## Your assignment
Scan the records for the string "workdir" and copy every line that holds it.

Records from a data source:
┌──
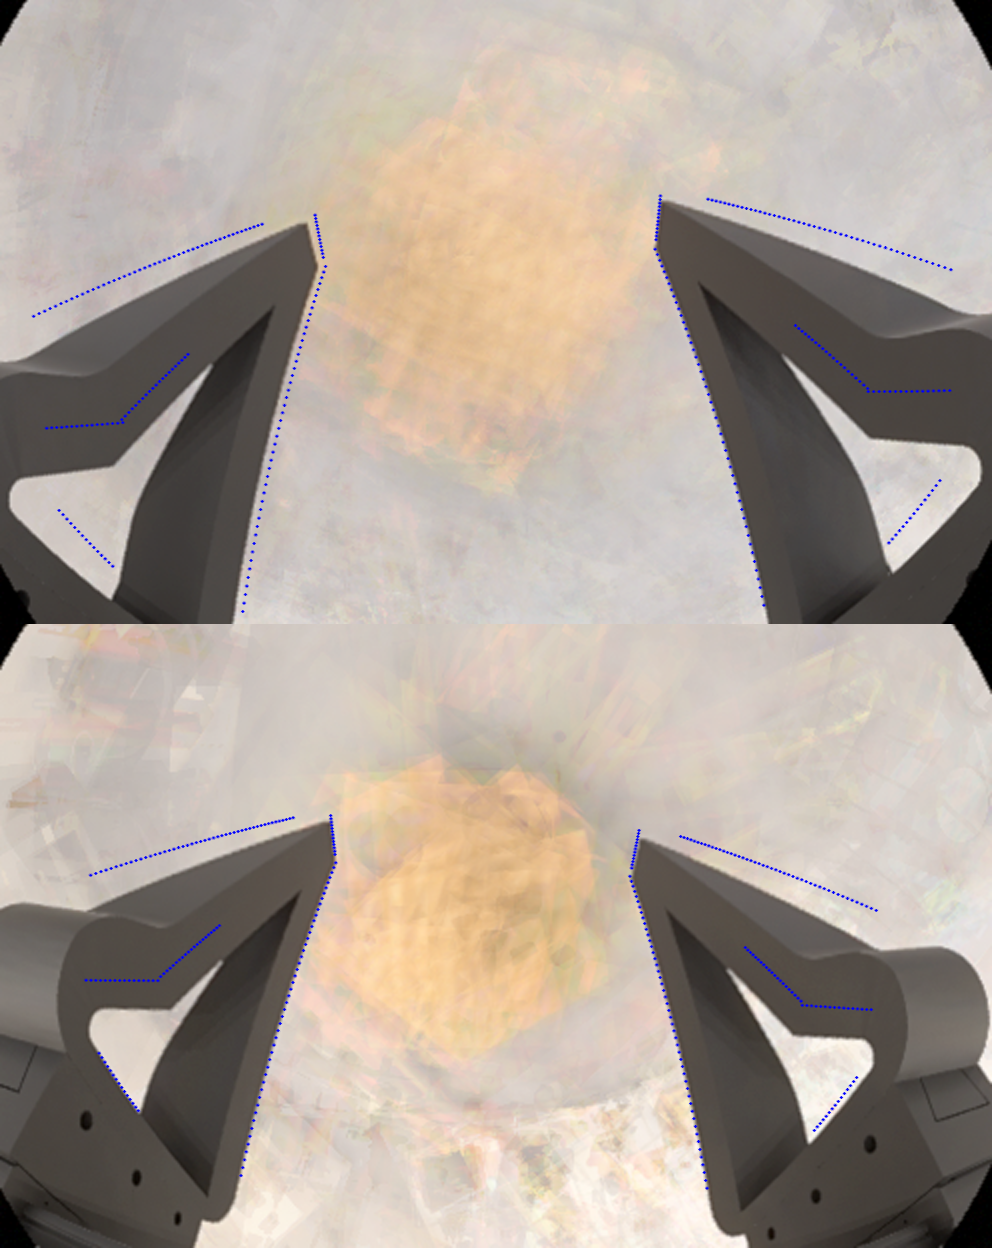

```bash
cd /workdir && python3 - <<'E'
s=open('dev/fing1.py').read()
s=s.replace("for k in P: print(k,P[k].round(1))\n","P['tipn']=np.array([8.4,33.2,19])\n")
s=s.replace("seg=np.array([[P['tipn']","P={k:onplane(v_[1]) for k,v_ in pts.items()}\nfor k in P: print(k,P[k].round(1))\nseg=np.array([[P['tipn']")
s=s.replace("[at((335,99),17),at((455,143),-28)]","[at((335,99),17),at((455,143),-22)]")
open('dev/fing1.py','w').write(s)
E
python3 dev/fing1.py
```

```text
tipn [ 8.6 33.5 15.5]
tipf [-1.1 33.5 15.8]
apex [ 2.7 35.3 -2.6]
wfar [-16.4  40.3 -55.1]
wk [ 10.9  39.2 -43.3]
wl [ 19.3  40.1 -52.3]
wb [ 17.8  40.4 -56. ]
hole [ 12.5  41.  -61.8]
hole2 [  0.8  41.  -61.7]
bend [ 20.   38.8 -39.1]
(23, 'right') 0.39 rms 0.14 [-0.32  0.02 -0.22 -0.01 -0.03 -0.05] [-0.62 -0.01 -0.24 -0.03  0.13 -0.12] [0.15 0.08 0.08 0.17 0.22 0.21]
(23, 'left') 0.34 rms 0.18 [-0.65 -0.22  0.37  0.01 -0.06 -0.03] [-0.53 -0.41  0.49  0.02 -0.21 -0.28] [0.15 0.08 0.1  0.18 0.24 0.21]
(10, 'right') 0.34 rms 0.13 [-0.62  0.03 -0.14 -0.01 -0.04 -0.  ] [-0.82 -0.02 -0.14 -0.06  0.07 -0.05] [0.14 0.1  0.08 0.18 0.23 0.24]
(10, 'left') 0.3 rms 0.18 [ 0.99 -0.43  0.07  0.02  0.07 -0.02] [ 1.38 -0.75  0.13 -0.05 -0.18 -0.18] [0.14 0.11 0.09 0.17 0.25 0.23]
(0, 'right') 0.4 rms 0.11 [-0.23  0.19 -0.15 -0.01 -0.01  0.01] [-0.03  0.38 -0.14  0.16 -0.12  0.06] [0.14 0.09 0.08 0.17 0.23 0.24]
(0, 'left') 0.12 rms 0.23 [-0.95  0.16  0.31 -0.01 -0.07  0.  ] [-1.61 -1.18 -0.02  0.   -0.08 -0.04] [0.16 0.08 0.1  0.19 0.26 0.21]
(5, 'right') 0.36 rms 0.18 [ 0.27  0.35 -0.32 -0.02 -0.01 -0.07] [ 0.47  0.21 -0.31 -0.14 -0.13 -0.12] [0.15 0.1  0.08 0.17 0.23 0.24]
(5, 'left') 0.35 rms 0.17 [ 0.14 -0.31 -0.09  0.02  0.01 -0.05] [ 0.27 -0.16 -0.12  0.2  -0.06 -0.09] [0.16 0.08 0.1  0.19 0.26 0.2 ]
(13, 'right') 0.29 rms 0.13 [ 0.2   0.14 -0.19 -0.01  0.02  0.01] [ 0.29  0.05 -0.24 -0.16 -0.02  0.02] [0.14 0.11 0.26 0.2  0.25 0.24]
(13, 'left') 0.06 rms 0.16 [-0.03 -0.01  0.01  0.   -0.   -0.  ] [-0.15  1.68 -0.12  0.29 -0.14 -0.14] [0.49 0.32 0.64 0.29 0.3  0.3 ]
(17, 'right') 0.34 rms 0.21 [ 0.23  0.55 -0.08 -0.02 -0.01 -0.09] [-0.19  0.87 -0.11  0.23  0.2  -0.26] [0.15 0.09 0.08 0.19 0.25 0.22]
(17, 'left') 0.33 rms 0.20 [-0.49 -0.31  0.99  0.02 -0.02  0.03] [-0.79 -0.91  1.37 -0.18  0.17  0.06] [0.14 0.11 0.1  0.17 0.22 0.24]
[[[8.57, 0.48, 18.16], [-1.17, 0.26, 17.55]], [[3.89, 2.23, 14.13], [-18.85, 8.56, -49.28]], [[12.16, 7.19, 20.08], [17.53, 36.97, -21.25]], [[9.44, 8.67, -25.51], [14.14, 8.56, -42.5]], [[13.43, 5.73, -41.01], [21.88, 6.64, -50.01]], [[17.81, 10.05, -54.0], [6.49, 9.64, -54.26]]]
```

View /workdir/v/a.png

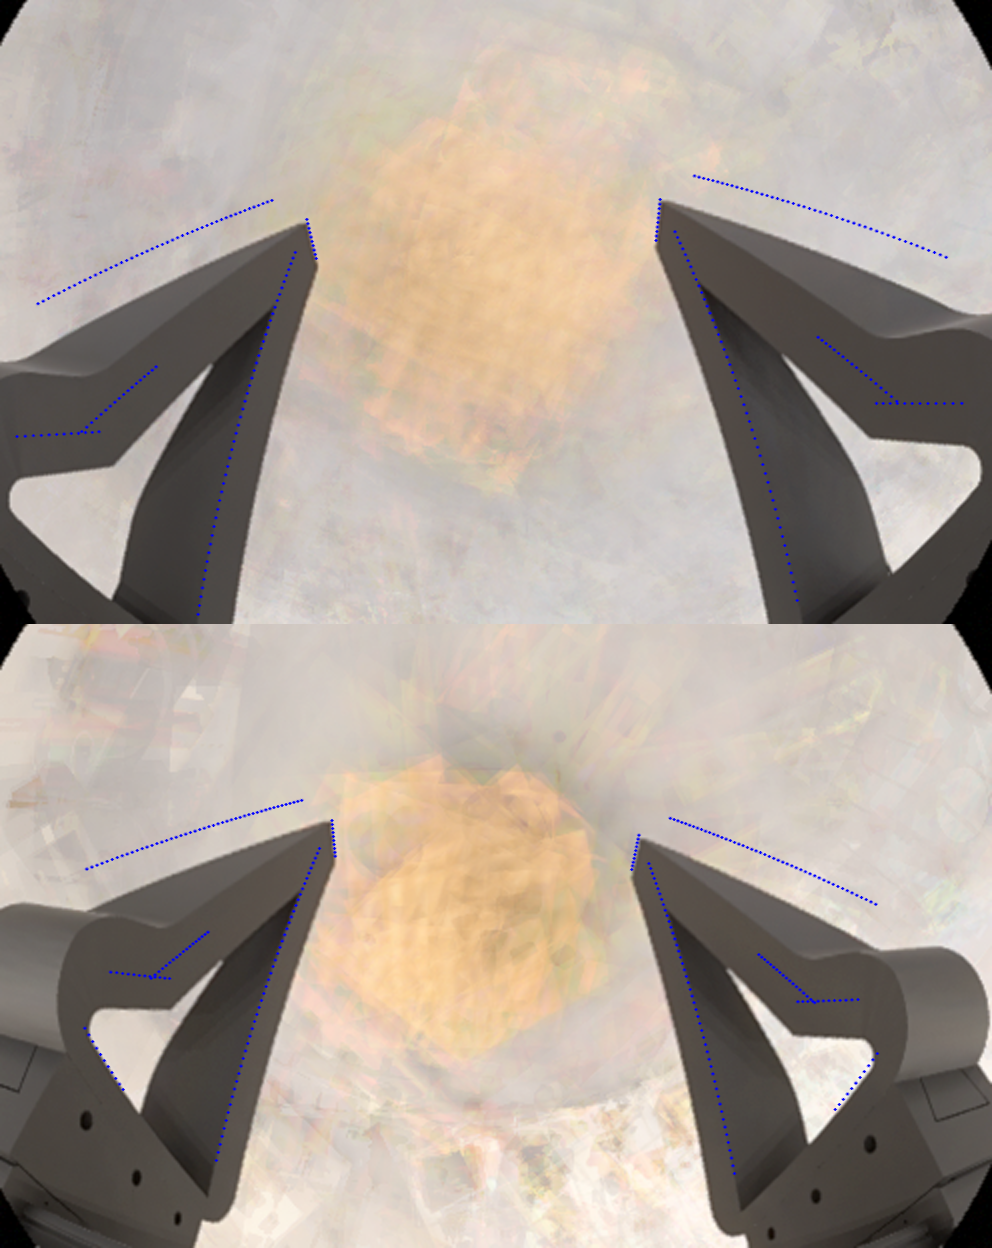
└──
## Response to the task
cd /workdir && python3 - <<'E'
View /workdir/v/a.png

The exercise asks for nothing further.